The closeout retailer continues to gain market share through accelerated store growth, which increased 17% year-over-year, alongside strong comparable store sales growth of 5%, according to Jefferies. This expansion has contributed to impressive revenue growth of 8.7% over the last twelve months, with total revenue reaching $2.34 billion.
Deal flow for the company remains robust, supported by ongoing retail disruption and uncertainty surrounding tariffs, factors that benefit Ollie’s closeout business model.
The company has raised its fiscal year guidance across all metrics, with comparable store sales now projected to exceed Ollie’s long-term algorithm targets.

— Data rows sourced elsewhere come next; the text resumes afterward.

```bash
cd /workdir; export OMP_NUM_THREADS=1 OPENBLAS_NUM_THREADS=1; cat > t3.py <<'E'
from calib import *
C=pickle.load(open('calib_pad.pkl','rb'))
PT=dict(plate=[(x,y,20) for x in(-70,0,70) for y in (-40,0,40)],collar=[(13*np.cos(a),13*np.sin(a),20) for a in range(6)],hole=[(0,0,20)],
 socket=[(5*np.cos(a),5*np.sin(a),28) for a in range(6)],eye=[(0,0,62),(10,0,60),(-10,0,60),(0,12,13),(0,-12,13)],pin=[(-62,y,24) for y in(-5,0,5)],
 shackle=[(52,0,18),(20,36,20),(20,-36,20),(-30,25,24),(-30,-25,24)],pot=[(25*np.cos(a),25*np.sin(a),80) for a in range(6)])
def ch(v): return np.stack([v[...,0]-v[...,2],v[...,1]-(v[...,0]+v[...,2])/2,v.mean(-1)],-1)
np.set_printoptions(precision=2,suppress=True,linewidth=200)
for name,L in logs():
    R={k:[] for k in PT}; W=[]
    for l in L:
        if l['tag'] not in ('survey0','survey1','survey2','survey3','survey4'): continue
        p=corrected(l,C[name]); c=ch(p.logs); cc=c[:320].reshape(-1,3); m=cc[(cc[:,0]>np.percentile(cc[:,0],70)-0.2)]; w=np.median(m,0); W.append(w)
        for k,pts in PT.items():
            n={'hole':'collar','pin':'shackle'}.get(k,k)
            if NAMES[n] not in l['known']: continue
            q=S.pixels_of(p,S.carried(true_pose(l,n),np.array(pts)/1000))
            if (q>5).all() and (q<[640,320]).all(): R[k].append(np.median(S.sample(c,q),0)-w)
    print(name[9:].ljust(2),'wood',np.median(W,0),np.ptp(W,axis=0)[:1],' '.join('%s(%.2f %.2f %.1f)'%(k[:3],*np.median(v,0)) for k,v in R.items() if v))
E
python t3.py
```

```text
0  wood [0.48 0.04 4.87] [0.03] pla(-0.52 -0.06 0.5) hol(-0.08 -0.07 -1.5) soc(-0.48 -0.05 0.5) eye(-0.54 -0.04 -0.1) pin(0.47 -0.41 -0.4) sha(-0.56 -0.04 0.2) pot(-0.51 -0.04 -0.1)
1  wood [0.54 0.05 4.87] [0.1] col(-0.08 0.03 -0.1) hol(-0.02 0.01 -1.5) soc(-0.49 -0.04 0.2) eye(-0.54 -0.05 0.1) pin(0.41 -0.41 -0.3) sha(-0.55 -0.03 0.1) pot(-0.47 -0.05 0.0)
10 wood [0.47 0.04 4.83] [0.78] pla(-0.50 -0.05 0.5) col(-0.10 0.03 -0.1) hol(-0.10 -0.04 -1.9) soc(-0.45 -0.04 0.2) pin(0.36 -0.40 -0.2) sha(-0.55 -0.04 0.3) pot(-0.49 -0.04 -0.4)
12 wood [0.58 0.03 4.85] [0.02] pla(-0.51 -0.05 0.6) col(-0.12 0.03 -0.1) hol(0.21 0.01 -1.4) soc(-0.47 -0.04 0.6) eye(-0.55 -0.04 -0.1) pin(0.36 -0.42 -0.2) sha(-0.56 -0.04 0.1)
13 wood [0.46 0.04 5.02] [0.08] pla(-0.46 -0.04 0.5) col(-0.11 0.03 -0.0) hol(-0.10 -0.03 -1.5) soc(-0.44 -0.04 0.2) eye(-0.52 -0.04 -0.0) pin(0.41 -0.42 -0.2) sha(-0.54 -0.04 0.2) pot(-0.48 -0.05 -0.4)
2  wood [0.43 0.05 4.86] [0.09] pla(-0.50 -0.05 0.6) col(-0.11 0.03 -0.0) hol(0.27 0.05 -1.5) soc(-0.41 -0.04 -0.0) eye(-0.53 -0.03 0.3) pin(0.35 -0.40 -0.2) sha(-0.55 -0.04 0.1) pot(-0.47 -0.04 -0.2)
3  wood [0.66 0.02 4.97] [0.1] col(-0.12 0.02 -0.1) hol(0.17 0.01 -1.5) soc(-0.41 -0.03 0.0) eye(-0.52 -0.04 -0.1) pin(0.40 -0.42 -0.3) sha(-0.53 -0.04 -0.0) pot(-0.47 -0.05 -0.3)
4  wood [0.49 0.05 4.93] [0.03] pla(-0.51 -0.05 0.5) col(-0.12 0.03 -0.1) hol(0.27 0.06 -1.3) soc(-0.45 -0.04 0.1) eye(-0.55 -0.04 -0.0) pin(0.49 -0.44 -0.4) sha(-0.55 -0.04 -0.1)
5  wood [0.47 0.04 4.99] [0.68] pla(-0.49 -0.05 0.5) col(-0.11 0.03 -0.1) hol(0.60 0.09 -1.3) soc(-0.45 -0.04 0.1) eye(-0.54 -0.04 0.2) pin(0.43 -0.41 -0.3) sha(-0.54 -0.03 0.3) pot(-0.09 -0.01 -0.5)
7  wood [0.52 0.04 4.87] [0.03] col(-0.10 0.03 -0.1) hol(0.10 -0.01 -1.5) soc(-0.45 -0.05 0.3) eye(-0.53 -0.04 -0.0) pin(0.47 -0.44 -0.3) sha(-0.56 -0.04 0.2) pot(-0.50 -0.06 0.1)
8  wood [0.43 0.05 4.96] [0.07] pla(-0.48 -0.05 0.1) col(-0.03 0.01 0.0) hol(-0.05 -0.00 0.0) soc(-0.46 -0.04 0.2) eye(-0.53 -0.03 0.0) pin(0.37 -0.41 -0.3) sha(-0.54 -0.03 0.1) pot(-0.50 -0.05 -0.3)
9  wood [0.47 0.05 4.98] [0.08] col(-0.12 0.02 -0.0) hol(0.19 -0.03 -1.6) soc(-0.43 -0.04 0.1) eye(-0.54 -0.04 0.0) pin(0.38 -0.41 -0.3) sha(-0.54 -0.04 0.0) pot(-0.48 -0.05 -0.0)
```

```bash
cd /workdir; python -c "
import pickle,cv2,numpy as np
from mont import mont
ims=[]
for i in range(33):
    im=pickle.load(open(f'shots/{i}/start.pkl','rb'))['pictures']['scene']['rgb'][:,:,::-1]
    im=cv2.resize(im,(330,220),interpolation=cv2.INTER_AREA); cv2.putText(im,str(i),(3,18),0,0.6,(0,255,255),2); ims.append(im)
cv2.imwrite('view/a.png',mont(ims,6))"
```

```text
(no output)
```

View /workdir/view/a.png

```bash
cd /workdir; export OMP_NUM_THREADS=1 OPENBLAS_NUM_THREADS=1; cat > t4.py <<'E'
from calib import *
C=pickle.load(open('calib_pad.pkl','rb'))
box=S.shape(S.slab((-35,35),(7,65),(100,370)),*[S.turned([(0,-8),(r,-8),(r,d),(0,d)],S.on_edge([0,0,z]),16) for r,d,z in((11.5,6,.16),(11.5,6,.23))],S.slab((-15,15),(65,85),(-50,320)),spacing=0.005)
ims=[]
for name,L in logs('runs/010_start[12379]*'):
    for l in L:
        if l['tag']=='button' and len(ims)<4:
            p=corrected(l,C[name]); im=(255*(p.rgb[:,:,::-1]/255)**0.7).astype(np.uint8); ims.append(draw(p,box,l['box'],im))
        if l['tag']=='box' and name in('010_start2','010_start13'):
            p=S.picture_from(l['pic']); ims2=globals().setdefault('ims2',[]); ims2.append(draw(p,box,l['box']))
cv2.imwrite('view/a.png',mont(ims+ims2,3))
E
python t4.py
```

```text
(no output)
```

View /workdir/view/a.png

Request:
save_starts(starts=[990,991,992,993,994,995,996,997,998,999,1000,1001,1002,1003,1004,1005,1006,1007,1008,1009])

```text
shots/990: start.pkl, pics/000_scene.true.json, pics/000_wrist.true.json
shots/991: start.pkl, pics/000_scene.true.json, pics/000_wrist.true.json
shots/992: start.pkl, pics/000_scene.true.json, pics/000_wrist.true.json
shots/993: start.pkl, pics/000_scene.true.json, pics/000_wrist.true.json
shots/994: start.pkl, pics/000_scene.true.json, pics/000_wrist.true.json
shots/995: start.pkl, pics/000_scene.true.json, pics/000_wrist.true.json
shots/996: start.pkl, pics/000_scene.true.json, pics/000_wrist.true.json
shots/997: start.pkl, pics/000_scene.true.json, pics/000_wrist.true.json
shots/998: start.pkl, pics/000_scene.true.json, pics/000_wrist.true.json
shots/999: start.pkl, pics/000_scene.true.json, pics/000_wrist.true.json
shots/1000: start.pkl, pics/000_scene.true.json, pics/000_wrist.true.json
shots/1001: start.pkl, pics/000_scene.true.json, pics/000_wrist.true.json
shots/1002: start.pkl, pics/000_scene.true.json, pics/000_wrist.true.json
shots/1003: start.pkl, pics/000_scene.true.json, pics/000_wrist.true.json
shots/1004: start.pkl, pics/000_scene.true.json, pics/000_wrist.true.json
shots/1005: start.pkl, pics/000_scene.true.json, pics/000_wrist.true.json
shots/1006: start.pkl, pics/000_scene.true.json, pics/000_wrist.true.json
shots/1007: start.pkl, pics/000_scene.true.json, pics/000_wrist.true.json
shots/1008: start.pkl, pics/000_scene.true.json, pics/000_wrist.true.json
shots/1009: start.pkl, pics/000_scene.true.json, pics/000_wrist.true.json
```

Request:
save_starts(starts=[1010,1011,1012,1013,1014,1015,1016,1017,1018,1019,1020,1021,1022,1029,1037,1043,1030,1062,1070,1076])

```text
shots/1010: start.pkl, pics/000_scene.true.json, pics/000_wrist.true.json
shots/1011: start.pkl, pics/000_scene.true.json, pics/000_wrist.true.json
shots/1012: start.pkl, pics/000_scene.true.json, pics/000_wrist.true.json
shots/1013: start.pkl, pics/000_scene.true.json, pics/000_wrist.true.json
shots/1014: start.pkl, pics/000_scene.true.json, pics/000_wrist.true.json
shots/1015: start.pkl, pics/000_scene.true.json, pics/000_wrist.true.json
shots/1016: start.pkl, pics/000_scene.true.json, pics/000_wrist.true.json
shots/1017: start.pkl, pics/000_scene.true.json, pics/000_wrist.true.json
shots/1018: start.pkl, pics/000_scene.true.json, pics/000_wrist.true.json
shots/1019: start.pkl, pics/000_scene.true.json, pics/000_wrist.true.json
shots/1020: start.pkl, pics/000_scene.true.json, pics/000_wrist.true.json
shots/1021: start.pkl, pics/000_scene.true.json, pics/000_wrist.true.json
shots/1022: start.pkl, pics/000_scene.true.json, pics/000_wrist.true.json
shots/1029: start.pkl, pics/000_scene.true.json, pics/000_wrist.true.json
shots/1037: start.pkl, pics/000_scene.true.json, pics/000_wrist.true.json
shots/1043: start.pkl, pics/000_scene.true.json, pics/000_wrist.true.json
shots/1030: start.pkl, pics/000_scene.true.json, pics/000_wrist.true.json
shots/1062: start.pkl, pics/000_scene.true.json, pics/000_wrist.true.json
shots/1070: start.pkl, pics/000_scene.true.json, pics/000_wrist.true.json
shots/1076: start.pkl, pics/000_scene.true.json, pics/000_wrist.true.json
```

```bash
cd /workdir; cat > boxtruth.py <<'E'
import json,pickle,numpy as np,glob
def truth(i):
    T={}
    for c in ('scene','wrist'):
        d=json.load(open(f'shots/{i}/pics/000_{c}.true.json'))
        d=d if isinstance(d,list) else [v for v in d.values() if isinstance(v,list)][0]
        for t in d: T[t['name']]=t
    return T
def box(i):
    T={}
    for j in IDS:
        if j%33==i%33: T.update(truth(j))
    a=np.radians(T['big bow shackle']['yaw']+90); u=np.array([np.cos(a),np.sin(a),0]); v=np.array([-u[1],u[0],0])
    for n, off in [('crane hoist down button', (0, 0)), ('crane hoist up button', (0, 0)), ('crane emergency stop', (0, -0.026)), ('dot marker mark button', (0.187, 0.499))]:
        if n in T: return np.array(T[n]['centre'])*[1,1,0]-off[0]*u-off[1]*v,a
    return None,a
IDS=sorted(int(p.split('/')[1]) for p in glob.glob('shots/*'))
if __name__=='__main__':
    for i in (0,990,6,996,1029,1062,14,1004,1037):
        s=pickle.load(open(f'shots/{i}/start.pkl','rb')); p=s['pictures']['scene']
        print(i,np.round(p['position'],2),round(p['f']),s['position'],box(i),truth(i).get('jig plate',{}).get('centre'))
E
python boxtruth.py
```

Despite acknowledging Ollie’s strong execution and market positioning, Jefferies maintains its Hold rating, citing the stock’s high valuation as a limiting factor for further upside potential.
In other recent news, Ollie’s Bargain Outlet reported strong financial results for the second quarter of 2025, surpassing analyst expectations. The company posted an earnings per share of $0.99, exceeding the forecast of $0.92, and reported revenue of $680 million, above the anticipated $660.75 million. Truist Securities responded to these results by raising its price target for Ollie’s Bargain Outlet to $148, while maintaining a Buy rating on the shares. The firm noted that Ollie’s second-quarter comparable sales growth of 5% exceeded its own estimate of 3%. The company’s "Army Night" promotion was highlighted as a contributing factor to this performance, adding approximately 100 basis points to the sales growth. These developments underscore Ollie’s positive momentum in the market.